Cholesterol is a waxy substance that's found in the fats (lipids) in your blood. While your body needs cholesterol to continue building healthy cells, having high cholesterol can increase your risk of heart disease. When you have high cholesterol, you may develop fatty deposits in your blood vessels. Eventually, these deposits make it difficult for enough blood to flow through your arteries. Your heart may not get as much oxygen-rich blood as it needs, which increases the risk of a heart attack. Decreased blood flow to your brain can cause a stroke. High cholesterol can be inherited, but it's often the result of unhealthy lifestyle choices, and thus preventable and treatable. A healthy diet, regular exercise and sometimes medication can go a long way toward reducing high cholesterol.
Cholesterol is carried through your blood, attached to proteins. This combination of proteins and cholesterol is called a lipoprotein. You may have heard of different types of cholesterol, based on what type of cholesterol the lipoprotein carries. They are:
- Low-density lipoprotein (LDL). LDL, or "bad," cholesterol transports cholesterol particles throughout your body. LDL cholesterol builds up in the walls of your arteries, making them hard and narrow.

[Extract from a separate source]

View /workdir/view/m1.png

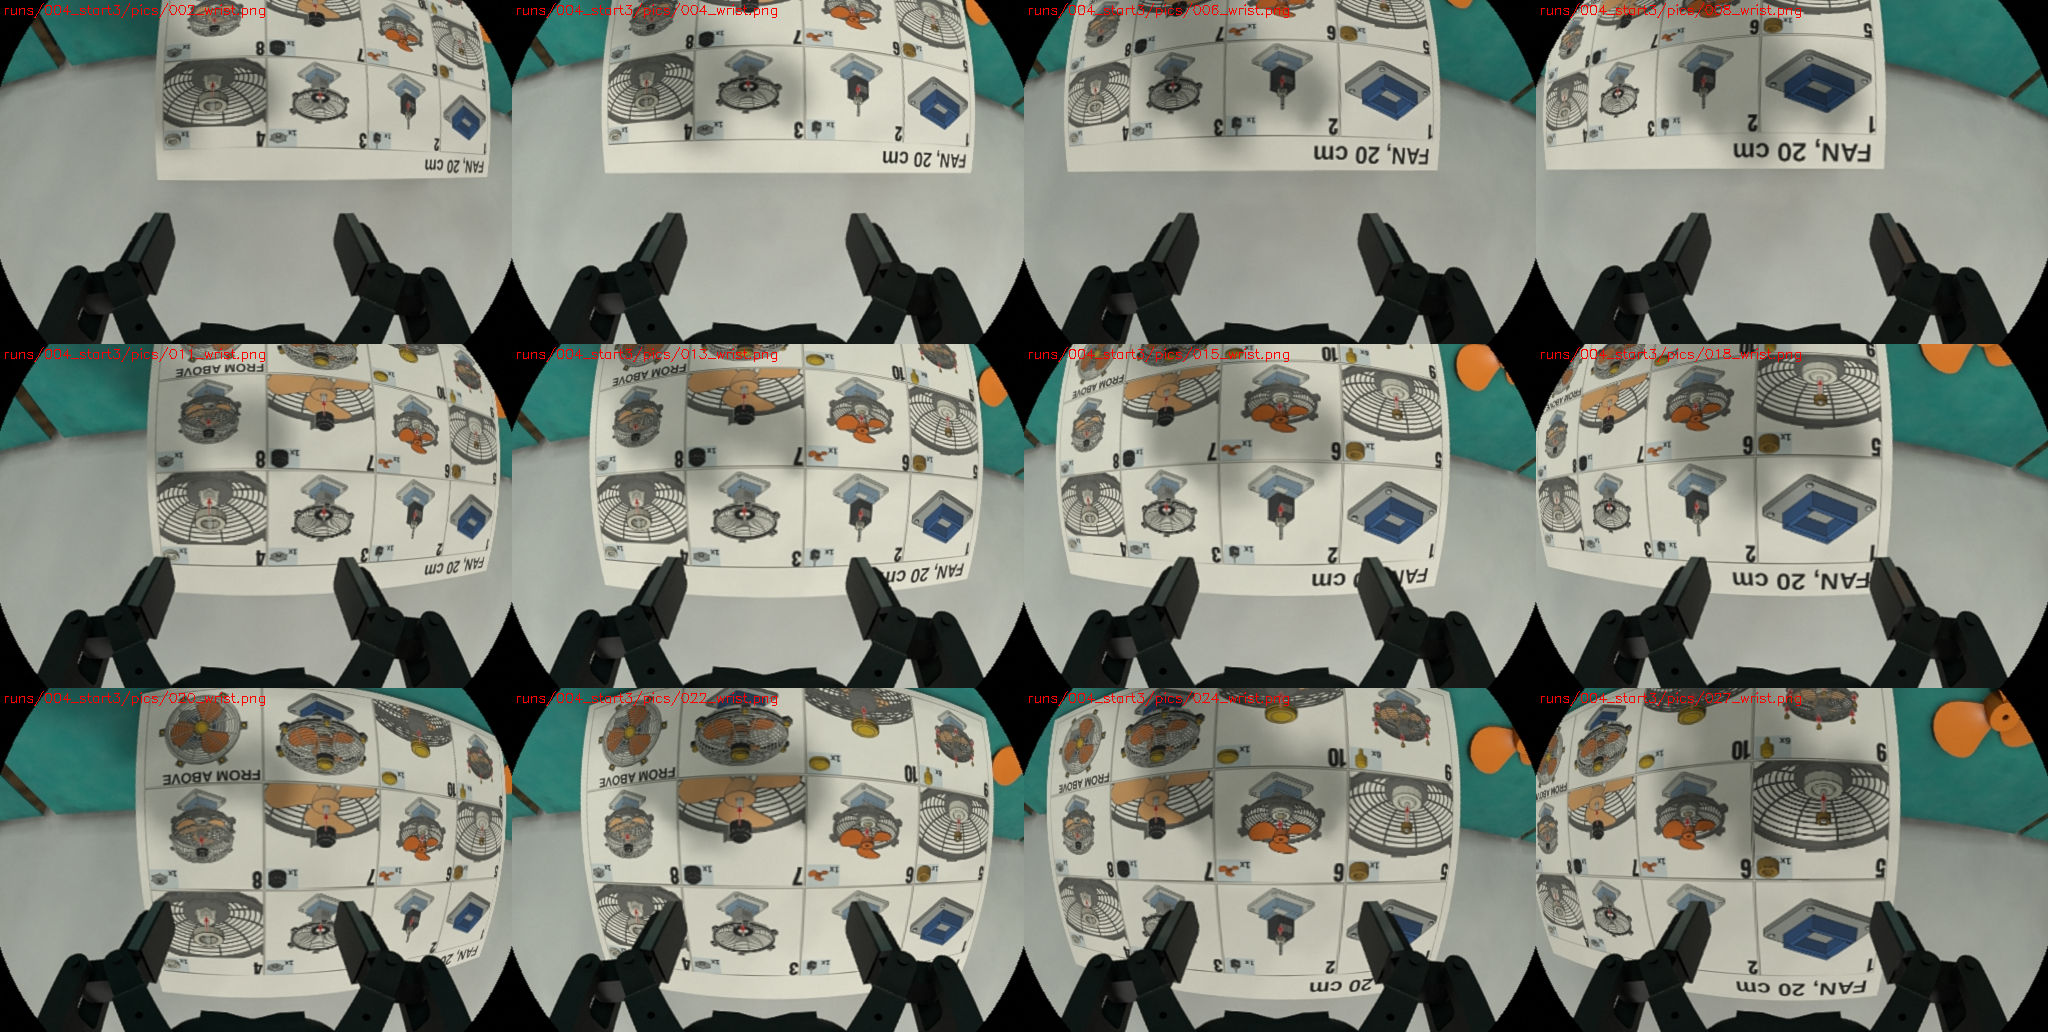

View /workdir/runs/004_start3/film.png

- High-density lipoprotein (HDL). HDL, or "good," cholesterol picks up excess cholesterol and takes it back to your liver.
Factors within your control — such as inactivity, obesity and an unhealthy diet — contribute to high LDL cholesterol and low HDL cholesterol. Factors beyond your control may play a role, too. For example, your genetic makeup may keep cells from removing LDL cholesterol from your blood efficiently or cause your liver to produce too much cholesterol.
Factors that may increase your risk of high cholesterol include:
- Poor diet. Eating saturated fat, found in animal products, and trans fats, found in some commercially baked cookies and crackers, can raise your cholesterol level. Foods that are high in cholesterol, such as red meat and full-fat dairy products, will also increase your total cholesterol.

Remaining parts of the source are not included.